Due piani e una proposta che si sviluppa sul doppio binario ristorante e cocktail bar. La firmano i fratelli Andrea e Riccardo Curto, barman l'uno e cuoco l'altro, in uno locale ispirato ai primi decenni del XIX secolo, epoca tanto del proibizionismo e degli speak easy quanto di quell'art decò che qui rivive negli arredi: grandi lampadari, ottoni, velluti, tonalità intense per pareti, sedute e tappezzerie.

Cuneo - https://decoristorante.it/

garga trattoria

Il Garga

Cucina tradizionale toscana, come si conviene a una trattoria storica, ma con qualcosa di più: sculture, dipinti e affreschi originali che rendono il Garga una sorta di stravagante galleria d'arte, coloratissima, informale e molto accogliente.

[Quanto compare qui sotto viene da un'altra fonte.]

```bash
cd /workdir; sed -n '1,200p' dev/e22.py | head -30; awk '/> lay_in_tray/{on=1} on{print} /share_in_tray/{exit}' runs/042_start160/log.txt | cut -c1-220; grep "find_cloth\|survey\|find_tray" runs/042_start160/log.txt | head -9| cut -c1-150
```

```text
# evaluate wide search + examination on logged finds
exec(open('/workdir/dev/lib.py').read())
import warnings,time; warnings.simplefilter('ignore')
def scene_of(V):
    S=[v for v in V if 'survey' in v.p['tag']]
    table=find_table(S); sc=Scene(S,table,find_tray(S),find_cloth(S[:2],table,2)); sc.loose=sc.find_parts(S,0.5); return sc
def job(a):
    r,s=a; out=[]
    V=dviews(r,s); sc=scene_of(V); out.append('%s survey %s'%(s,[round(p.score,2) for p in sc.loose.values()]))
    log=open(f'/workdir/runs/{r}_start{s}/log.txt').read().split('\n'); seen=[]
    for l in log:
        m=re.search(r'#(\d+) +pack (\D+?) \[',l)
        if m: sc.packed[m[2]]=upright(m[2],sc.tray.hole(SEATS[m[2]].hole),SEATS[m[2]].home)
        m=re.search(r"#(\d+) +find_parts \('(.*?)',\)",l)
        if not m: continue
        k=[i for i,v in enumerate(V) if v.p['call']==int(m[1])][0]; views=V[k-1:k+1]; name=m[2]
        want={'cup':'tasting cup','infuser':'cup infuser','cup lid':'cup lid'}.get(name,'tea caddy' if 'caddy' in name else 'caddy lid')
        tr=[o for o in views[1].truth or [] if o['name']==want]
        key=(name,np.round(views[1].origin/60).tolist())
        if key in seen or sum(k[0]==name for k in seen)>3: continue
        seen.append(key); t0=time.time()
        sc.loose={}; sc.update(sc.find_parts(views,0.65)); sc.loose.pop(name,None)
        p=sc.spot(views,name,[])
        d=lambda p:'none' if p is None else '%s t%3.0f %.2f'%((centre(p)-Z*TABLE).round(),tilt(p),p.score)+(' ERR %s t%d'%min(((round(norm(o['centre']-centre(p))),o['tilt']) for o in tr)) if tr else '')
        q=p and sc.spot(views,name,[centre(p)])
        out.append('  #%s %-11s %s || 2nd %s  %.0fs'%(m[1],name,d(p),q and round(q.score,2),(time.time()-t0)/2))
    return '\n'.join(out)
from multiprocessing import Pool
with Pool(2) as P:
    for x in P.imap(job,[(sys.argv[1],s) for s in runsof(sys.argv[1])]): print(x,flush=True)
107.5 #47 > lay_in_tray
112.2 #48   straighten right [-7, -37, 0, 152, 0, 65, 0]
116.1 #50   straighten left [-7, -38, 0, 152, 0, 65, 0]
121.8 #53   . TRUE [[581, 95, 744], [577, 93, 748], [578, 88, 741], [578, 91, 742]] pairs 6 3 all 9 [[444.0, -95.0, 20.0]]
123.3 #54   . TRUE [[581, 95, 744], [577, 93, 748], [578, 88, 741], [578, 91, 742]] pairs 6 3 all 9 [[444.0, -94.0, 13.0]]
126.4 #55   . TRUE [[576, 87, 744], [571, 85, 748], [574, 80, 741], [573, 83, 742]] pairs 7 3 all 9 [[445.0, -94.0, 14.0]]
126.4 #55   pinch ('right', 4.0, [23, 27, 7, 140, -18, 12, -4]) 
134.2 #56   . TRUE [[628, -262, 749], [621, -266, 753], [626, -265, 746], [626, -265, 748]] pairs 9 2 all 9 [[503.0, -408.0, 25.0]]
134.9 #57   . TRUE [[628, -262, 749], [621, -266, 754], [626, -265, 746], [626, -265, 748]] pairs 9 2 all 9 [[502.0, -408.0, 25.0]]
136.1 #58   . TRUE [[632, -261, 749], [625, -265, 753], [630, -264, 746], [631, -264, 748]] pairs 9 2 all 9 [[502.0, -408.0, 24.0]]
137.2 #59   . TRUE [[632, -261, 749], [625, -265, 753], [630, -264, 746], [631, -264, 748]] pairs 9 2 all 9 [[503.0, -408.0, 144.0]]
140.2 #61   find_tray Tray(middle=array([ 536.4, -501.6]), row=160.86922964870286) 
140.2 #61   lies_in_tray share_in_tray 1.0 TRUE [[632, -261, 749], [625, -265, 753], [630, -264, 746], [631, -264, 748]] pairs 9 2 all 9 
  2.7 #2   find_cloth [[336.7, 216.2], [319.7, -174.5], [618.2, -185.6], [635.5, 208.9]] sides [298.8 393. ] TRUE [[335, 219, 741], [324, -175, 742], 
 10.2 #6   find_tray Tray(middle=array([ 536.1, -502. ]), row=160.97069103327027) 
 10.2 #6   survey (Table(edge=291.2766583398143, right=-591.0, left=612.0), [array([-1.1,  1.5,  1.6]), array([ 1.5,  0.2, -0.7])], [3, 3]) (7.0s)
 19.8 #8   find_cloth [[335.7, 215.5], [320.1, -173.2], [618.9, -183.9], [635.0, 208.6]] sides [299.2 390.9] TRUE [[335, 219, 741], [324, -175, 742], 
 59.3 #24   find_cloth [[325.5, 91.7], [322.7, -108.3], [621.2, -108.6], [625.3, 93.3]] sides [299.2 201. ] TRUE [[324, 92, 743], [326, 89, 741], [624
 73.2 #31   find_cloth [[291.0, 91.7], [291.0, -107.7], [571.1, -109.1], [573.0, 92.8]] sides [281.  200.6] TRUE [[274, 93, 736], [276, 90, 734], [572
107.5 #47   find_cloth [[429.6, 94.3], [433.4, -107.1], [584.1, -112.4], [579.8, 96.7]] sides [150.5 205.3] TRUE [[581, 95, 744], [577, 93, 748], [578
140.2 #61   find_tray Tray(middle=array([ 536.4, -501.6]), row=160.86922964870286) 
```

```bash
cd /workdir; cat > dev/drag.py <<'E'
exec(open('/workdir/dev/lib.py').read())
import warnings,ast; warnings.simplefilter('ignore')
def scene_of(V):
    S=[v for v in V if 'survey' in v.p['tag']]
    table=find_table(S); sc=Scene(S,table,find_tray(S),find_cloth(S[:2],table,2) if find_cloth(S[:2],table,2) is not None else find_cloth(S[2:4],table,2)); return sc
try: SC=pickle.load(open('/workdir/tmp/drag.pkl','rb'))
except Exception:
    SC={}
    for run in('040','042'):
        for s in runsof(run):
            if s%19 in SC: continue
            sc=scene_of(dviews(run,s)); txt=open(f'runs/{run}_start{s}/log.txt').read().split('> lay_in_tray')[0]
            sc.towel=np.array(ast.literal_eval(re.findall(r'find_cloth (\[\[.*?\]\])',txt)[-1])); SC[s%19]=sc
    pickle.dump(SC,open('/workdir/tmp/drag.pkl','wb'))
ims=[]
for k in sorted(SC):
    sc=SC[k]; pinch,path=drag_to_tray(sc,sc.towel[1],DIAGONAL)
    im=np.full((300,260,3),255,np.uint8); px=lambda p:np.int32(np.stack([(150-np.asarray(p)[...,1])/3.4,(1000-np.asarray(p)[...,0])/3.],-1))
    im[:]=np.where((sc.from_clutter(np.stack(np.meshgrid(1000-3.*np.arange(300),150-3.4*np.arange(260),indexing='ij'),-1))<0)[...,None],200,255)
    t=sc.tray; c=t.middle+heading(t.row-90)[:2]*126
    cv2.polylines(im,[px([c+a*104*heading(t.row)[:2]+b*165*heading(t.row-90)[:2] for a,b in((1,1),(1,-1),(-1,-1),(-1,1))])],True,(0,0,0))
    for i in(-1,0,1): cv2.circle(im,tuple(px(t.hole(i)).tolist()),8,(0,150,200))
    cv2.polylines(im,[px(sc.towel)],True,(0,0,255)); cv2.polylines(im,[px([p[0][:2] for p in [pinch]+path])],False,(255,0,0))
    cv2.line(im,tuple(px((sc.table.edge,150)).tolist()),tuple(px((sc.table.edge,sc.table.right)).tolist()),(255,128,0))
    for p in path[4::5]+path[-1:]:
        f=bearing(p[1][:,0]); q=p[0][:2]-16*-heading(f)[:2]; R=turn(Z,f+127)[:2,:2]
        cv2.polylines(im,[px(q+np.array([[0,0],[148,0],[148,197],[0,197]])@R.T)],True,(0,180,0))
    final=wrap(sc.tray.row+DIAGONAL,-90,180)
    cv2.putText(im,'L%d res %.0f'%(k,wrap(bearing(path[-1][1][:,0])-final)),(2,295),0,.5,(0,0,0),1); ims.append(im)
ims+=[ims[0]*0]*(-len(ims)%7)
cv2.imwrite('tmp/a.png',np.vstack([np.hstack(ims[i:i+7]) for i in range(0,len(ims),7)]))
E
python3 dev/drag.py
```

Firenze - https://www.casatrattoria.com/trattoria-garga/

gagini

Gagini

Guidato da Mauricio Zillo, brasiliano d'origine, palermitano d'adozione, Gagini è l'ammiraglia del gruppo Virga&Milano, ristoratori attenti e capaci che hanno saputo declinare in locali dal format, lo stile e la proposta diversi, una stessa vocazione al bello e al buono. Gagini, dedicato alla cucina d'autore e prima insegna nata, ha contribuito alla rinascita di via dei Cassari, viottolo del centro non distante dalla Vucciria e dal Porto della Cala oggi colonizzato dai locali del gruppo che lo accendono di luci, belle energie e cose buone. Da Gagini la cucina di Zillo sfida convenzioni e osa con un sorriso, va a mano libera incontrando una cantina ricchissima e molto originale, duettando con l'arte contemporanea felicemente presente tra pareti e con l'anima di questo spazio, un tempo bottega artigiana dello scultore rinascimentale Antonello Gagini.

Palermo - https://www.gaginirestaurant.com/

il sale la meravigliosa terrazza panoramica del ristorante il sale a poggio ai santi

Il Sale

Nascosto tra le suggestive vie di San Vincenzo, sulla costa tirrenica, Il Sale è un gioiello inaspettato. Per la magnifica vista sull'arcipelago toscano e per il giardino rigoglioso, ma anche per la cucina che sa fondere tradizione e intuizioni moderne. Si parte da ingredienti freschi e locali, scelti con criterio o autoprodotti, per celebrare i sapori autentici della Toscana ma con un tocco personale. È quello della coppia al timone: Shimpei e Sayuri che infondono richiami giapponesi alla cucina del territorio, regalando impennate di sapore, intensità e sfumature impreviste con garbo ed equilibrio,

San Vincenzo (LI) - https://ristoranteilsale.com

tenerumi

I Tenerumi

Un ristorante magico in un’isola magica. A Vulcano lo chef Davide Guidara accompagna i propri ospiti in un percorso realizzato interamente con materie prime vegetali. Non una moda temporanea ma un progetto complesso che include un “Manifesto della nuova cucina vegetale” scritto dallo stesso Guidara, che ha individuato 7 regole per sgomberare il campo da tutti i luoghi comuni che accompagnano la scelta veg. Che tutto questo venga fatto in un super hotel in uno dei contesti più incantevoli delle Eolie sembra impossibile. E invece Guidara va spedito in un percorso di studio fiero e coerente, come lo è il degustazione che infila uno dietro l'altro una serie di bocconi intensissimi, capaci di scardinare, anche loro, ogni preconcetto rispetto al mondo vegetale.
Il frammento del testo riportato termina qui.